The M-SnO₂ (M=Nb, Ta and Sb) supports were prepared by flame pyrolysis of organometallic salt solution.³ IrO_x nanoparticles were dispersed on them by a colloidal method.⁴ The catalysts thus prepared were characterized by XRD, TEM, XPS, ICP-AES, and apparent electrical conductivity measurement. For electrochemical measurements, a channel flow electrode cell was used.⁵ A catalyst ink was pipetted on a planar Au substrate electrode embedded in the Teflon^® cell, followed by Nafion^®-coating and drying. The OER activities were examined by linear sweep voltammetry (LSV) at 10 mV s^–1 in 0.1 M HClO₄ at 80^oC under ambient air atmosphere.

We observed XRD peaks assigned to rutile-type SnO₂, but could not detect any other peaks attributed to Ir, IrO₂ or impurities. As shown in Fig. 1, it was observed by TEM that nanoparticles with uniform size of ca. 2 nm were highly dispersed on the supports in all catalysts prepared. Because XPS of the catalysts indicated the presence of both Ir⁰ and Ir⁴⁺, we denote them as IrO_x. By ICP-AES, the amount of Ir loaded in IrO_x/M-SnO₂ (M=Nb, Ta and Sb) catalysts were determined to be 11.3, 10.4 and 8.8 wt%, respectively. Thus, we successfully synthesized IrO_x nanoparticle catalysts highly dispersed on the doped SnO₂ supports with no large difference in the microstructure regardless of the kind of dopants.

The apparent electrical conductivities σ_app for the three supports and the corresponding catalysts measured under a pressure of 19 MPa are shown in Fig. 2. Sb-SnO₂ support exhibited the σ_app much higher than those of Nb-SnO₂ and Ta-SnO₂. The values of σ_app were found to increase up to two orders of magnitude by loading IrO_x, Especially, the σ_app of the IrO_x/Sb-SnO₂ catalyst was the highest 0.80 S cm^–1. Such a phenomenon accords with that observed for Pt catalysts supported on doped SnO₂, which may be related to a decrease in the electronic depletion region of SnO₂.⁶

Figure 3 shows LSVs of these catalysts compared with a conventional catalyst (mixture of commercial IrO₂ and Pt black, 50:50 in weight ratio).
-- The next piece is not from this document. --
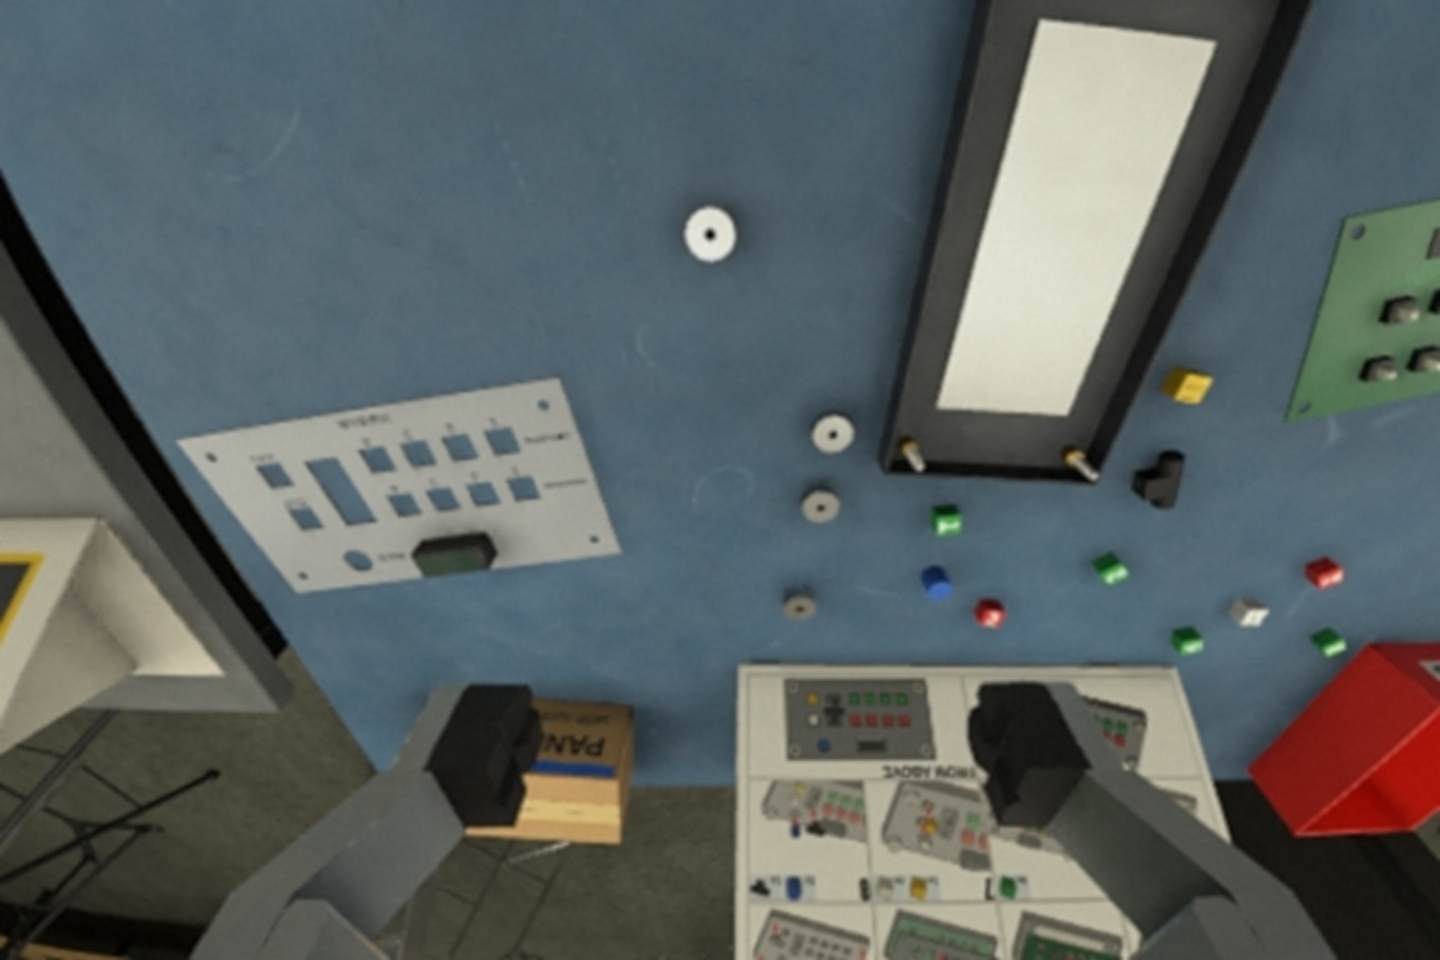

The onset potential for the OER current for our catalysts was ca. 1.38 V vs. RHE. The IrO_x/Ta-SnO₂ and IrO_x/Sb-SnO₂ catalysts exhibited higher mass activities (MAs) for the OER at 1.50 V than that of IrO_x/Nb-SnO₂. The MA of 16 A mg_Ir^–1 at IrO_x/Ta-SnO₂ was 30 times higher than that of the conventional catalyst. Such high MAs of IrO_x/Ta-SnO₂ or IrO_x/Sb-SnO₂ catalysts enable PEMWE operation efficiency of 90% at 1 A cm^‒2 with the noble metal anode catalyst as low as 0.1 mg_Pt+Ir cm^‒2.

Acknowledgement

This work was supported by the New Energy and Industrial Technology Development Organization (NEDO) of Japan.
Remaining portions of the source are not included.